Купер громко рыгнул, вновь ощутив на языке привкус пива, – бритоголовый мужчина, чью грудь испещряли шрамы, разразился аплодисментами и показал ему два больших пальца, прежде чем продолжить выбивать ритм на барабане. Купер вытаращился на мышцы, игравшие на теле этого человека; быть может, тому виной было опьянение, но шрамы корчили ему рожи, точно такие ехидные лица, какие порой видишь на коре старого дерева. Одна из раскрашенных принцесс оставила своих сестер, чтобы подойти и приобнять за плечо покрытого шрамами мужчину, а затем наклонилась и поцеловала его в щеку. Не прекращая выбивать ритм, жутковато выглядящий барабанщик радостно улыбнулся ей и потерся бородой о ее персикового цвета соски, с наслаждением вдыхая аромат ее тела.

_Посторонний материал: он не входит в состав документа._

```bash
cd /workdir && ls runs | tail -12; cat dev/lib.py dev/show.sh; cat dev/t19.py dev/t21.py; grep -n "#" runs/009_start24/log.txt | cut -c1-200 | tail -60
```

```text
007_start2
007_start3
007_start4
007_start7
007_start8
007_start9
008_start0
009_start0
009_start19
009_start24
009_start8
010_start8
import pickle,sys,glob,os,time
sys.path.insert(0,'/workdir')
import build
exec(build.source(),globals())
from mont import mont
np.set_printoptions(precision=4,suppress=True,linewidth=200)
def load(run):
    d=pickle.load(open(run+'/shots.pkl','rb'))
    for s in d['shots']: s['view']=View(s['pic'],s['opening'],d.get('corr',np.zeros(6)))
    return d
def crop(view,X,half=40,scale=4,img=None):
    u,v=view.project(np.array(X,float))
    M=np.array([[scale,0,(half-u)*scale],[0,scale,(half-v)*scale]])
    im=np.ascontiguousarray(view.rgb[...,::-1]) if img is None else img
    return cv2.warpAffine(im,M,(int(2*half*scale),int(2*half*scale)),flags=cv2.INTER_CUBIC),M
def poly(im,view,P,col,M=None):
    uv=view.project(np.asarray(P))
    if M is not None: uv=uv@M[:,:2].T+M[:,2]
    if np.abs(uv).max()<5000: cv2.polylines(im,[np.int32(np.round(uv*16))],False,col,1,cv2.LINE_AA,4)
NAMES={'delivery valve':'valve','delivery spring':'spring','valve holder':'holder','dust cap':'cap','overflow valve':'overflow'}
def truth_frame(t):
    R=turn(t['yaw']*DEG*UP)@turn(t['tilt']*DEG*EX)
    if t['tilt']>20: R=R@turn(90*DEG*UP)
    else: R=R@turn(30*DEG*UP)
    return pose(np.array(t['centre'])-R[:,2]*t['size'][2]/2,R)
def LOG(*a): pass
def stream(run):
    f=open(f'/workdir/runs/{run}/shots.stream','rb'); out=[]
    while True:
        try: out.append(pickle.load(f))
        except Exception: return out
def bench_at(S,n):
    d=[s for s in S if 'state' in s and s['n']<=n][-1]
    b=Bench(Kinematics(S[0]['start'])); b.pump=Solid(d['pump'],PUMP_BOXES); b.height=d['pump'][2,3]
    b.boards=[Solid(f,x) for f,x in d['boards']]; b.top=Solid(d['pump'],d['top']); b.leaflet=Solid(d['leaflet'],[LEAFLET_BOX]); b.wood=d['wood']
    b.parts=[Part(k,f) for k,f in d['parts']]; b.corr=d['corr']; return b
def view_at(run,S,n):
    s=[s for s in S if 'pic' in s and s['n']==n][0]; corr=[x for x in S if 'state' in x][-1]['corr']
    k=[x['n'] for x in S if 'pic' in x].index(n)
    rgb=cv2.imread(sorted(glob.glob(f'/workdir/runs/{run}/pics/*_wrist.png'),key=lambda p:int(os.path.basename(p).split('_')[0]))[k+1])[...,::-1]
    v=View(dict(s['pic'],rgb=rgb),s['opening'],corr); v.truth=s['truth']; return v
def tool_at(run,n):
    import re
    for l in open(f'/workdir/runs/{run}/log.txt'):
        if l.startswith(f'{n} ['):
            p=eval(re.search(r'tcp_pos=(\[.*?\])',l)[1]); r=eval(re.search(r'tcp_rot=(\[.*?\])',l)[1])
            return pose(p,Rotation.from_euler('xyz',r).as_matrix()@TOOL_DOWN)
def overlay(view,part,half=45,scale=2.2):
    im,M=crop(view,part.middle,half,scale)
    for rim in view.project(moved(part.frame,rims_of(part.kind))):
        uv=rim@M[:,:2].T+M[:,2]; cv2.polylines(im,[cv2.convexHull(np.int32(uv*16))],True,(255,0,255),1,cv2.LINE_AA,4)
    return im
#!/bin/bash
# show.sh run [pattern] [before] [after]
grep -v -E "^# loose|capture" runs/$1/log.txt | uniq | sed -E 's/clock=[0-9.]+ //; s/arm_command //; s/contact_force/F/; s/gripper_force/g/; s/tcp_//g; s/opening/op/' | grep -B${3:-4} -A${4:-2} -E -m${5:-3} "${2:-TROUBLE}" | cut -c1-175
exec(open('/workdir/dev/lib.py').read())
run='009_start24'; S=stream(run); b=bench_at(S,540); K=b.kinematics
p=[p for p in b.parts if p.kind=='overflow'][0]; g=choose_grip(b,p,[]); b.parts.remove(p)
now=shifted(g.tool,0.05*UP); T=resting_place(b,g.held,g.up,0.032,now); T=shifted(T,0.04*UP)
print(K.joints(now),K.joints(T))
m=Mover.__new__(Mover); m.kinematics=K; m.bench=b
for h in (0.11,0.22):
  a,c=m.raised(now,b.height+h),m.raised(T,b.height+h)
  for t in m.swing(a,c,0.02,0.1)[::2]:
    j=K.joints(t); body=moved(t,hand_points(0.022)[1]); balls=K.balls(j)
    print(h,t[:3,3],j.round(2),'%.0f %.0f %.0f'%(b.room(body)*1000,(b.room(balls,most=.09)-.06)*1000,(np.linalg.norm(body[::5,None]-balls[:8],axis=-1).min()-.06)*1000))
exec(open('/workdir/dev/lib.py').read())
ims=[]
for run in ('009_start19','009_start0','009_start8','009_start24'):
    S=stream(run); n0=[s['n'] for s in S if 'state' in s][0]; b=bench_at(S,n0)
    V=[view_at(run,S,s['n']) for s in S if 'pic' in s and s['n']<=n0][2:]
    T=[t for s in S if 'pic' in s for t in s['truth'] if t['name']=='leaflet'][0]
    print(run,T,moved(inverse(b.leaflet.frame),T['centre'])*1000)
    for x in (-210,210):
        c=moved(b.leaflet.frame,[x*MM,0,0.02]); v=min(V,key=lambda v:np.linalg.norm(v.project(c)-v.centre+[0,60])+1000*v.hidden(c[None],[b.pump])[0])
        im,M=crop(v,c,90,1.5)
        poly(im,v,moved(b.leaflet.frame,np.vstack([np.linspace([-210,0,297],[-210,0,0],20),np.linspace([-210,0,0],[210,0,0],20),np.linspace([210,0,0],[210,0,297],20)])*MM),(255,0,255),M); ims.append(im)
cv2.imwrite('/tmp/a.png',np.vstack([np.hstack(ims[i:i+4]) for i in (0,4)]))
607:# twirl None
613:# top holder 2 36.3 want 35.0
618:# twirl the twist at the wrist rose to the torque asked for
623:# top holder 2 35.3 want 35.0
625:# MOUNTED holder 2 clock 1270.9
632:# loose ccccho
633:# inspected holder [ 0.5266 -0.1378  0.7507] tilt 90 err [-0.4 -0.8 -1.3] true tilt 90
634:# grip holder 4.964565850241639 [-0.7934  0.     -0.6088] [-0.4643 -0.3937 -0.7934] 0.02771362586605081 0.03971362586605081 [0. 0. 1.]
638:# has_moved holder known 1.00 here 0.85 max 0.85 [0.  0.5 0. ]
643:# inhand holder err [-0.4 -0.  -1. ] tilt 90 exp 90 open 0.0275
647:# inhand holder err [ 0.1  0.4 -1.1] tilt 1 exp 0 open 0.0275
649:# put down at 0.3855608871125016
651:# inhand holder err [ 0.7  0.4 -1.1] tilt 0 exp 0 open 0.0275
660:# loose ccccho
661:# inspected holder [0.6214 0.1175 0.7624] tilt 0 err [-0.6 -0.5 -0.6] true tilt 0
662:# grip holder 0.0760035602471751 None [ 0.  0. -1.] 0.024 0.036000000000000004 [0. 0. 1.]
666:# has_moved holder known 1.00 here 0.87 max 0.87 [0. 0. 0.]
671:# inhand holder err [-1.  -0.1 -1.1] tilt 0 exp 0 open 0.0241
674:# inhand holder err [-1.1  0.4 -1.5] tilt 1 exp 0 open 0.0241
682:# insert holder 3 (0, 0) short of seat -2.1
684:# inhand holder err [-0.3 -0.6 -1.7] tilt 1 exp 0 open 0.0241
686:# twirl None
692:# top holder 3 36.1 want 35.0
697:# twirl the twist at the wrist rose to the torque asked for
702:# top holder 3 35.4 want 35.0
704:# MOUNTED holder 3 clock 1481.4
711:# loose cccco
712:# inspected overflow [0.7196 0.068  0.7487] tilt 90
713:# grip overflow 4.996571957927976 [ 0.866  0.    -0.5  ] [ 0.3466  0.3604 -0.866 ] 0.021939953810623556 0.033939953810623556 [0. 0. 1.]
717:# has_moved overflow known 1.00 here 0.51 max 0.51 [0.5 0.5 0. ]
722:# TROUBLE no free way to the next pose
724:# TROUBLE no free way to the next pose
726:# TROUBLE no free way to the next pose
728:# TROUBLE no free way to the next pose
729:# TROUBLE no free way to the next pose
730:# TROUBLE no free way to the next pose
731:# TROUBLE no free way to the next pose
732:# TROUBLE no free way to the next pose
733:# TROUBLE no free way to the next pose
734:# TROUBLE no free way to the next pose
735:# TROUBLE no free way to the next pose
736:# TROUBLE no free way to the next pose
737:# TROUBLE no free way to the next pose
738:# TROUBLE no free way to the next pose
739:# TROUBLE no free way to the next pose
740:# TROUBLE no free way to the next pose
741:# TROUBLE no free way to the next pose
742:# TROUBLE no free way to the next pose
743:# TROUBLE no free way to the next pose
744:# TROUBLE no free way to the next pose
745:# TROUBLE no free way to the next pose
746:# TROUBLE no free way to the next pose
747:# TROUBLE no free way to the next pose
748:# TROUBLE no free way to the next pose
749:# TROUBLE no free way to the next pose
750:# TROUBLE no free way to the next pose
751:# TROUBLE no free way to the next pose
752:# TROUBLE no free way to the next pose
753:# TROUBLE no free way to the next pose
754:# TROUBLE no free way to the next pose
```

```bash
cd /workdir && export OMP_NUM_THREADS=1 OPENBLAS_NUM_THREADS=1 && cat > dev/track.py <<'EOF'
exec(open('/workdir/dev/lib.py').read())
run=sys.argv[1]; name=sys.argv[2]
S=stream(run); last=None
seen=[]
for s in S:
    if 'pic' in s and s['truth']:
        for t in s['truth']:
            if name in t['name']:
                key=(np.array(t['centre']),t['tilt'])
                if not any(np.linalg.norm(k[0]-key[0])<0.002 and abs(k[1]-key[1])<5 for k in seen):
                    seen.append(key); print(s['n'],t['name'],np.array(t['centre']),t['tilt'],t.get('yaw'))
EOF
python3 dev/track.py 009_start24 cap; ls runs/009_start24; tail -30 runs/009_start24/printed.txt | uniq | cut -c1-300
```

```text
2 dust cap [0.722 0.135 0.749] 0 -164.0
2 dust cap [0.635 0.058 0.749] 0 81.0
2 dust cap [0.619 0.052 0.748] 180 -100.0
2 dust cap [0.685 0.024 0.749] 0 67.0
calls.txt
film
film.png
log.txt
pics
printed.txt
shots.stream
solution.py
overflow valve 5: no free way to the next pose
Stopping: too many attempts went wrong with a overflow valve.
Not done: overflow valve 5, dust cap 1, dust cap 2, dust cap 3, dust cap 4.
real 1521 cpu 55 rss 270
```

– Она прекрасна, верно? – спросил он, обратив внимание, что взгляд Купера задержался на них слишком долго.
– Ой. Да. – Купер почесал в затылке. – Разумеется, да.
Воспринимая все окружающее с тем хладнокровием, какое доступно лишь пьяному, Купер побрел дальше сквозь ряды зрителей и исполнителей. Совсем недавно казалось, что его за ручку ведут на какой-то потусторонний карнавал, а теперь его взгляд скользил по сторонам в поисках таблички «банкомат». Это была просто защитная реакция сознания, не готового к тому, что весь привычный ему мир может вот так, в одночасье, перевернуться с ног на голову.
Помотав головой, чтобы прочистить мозги, Купер понял, что пускай и не в его планах было напиваться, но и трезвым бы здесь он очутиться не хотел. Да и вообще, всему виной пилот.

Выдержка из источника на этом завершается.